Так как Монарх был столь же нетерпелив, сколько и деятелен, то врачи его, господа Блументросты (messieurs Bloumentrost), при первых припадках, прописывали ему лишь слабые, временно облегчающия средства. Очень возможно, что невежество, в котором нельзя не заподозрить этих врачей, было главной причиной той легкости, с какой Царь сам относился к своей болезни, воображая, будто всегда несколько облегчавшие его минеральные воды могут вполне уничтожить внутренний яд. Между тем, опыт доказал, что они, напротив, приносили вред, особенно потому, что Царь последовательно принимал Олонецкие и Пирмонтские воды зимою, в самые сильные морозы. Вследствие всего этого Монарх всё похварывал с самого возвращения своего из Ладоги; делами он занимался мало, хотя и выходил и выезжал по обыкновению. В ночь с 20-го на 21-е Генваря с ним сделался жестокий припадок задержания мочи (il fut attaque d’une retention d’urine tres-violente). Ему дали обычные употребляемые в таких случаях лекарства и через несколько дней объявили, что всякая опасность прошла. Однако ж призвали на совет нескольких врачей и между прочим некоего весьма сведущего Итальянца, по имени Азарити (nomme Azzariti). Когда ему объяснили причину болезни Царя, он признал её излечимой, если последуют предлагаемому им способу лечения. А именно: извлекут из мочеваго пузыря застоявшуюся и гниющую в нём урину (de degager la vessie de urine), чем предупредится воспаление, а за тем, посредством лекарства, пользу которого врач этот многократно изведал на опыте, примутся за излечение язвочек, покрывающих, по общему мнению врачей, шейку мочевого пузыря. Блументросты отвергли сначала совет, поданный не ими, и продолжали своё пальятивное лечение, так что до утра Субботы, 3-го числа того месяца, положение Царя нисколько не улучшилось. К вечеру этого дня ему стало хуже, а ночью с ним сделались такие судороги, что все думали, он не перенесёт их. За судорогами последовал сильный понос, а в Воскресенье утром заметили, что урина издаёт сильный гнилостный запах.

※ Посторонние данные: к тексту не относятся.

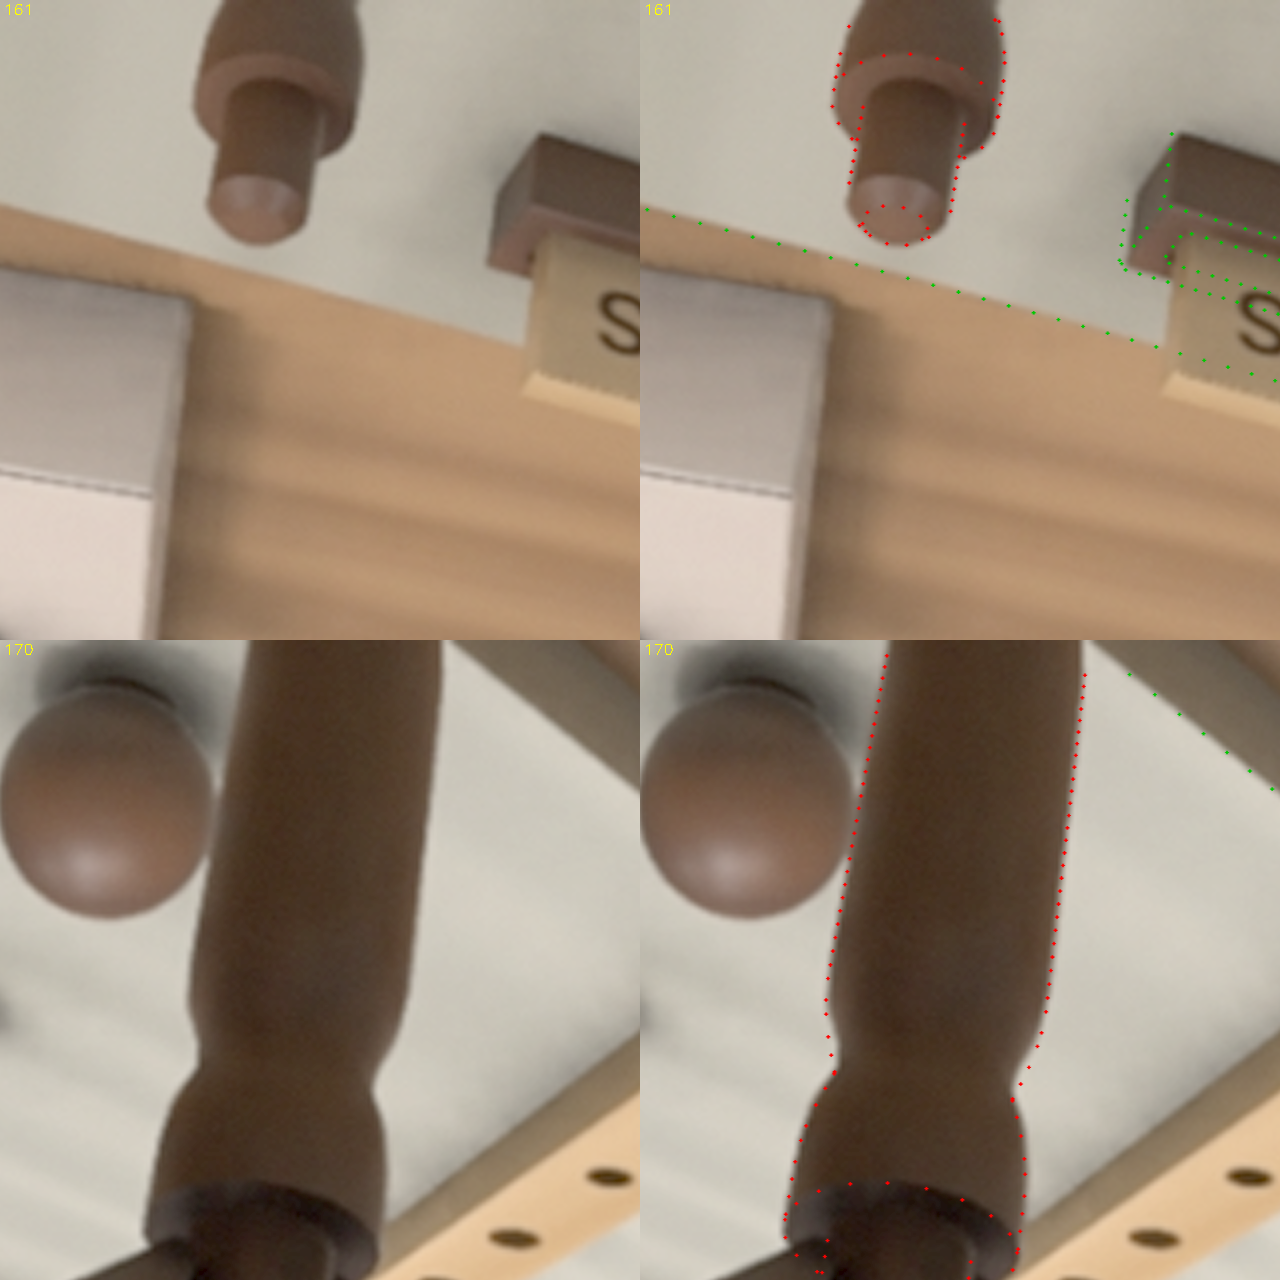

Итальянский врач обратил на это внимание прочих врачей и снова стал настаивать на необходимости извлечь урину из мочевого пузыря. Тем не менее, это отложили до следующего дня, и только в десять часов утра хирург Англичанин, по имени Горн (Horn), удачно сделал эту операцию. Извлечено было до четырех фунтов урины (de quatre livres), но уже страшно вонючей и с примесью частиц сгнившего мяса и оболочки пузыря. Однако Царь всё же почувствовал облегчение. Он проспал несколько часов, и по городу разнесся слух, что всякая опасность миновала. Ночь с Понедельника на Вторник прошла довольно спокойно, но часов в десять утра, когда Царь попросил поесть и проглотил несколько ложечек поданной ему овсянки, с ним тут же сделался сильный пароксизм лихорадки. Тогда-то все поняли, что у него начался Антонов огонь и что, следовательно, нет более никакой надежды. Ни один из врачей не осмеливался сообщить это известие Царице. Но когда Толстой спросил Азарити, тот сказал ему, что если для блага государства нужно принять какие-нибудь меры, то пора приступить к ним, ибо Царю недолго уже остаётся жить. Действительно, в ночь со Вторника на Среду с ним опять сделались судороги, после чего наступил бред, во время которого он всё говорил, что принёс свою кровь в жертву. В бреду он, несмотря на усилия окружавших его, вскочил с постели и приказывал отворить окно, чтоб впустить свежего воздуха, но тот час же упал в обморок, и его снова уложили в постель. С этой минуты и до самой кончины своей он, можно сказать, не выходил более из состояния агонии. Говорить он почти не мог, не мог сделать и никаких распоряжений. О завещании ему и не напоминали, отчасти, может быть, из боязни обескуражить его этим, как предвещанием близкой кончины, а может быть и потому, что Царица и её друзья, зная и без того желания умирающего Монарха, опасались, как бы слабость духа, подавленного бременем страшных страданий, не побудила его изменить как-нибудь свои прежние намерения…»
…Его тело было выставлено на бархатной, расшитой золотом, постели в дворцовой зале, обитой теми самыми коврами, которые он получил в подарок от Людовика XV во время своего пребывания в Париже.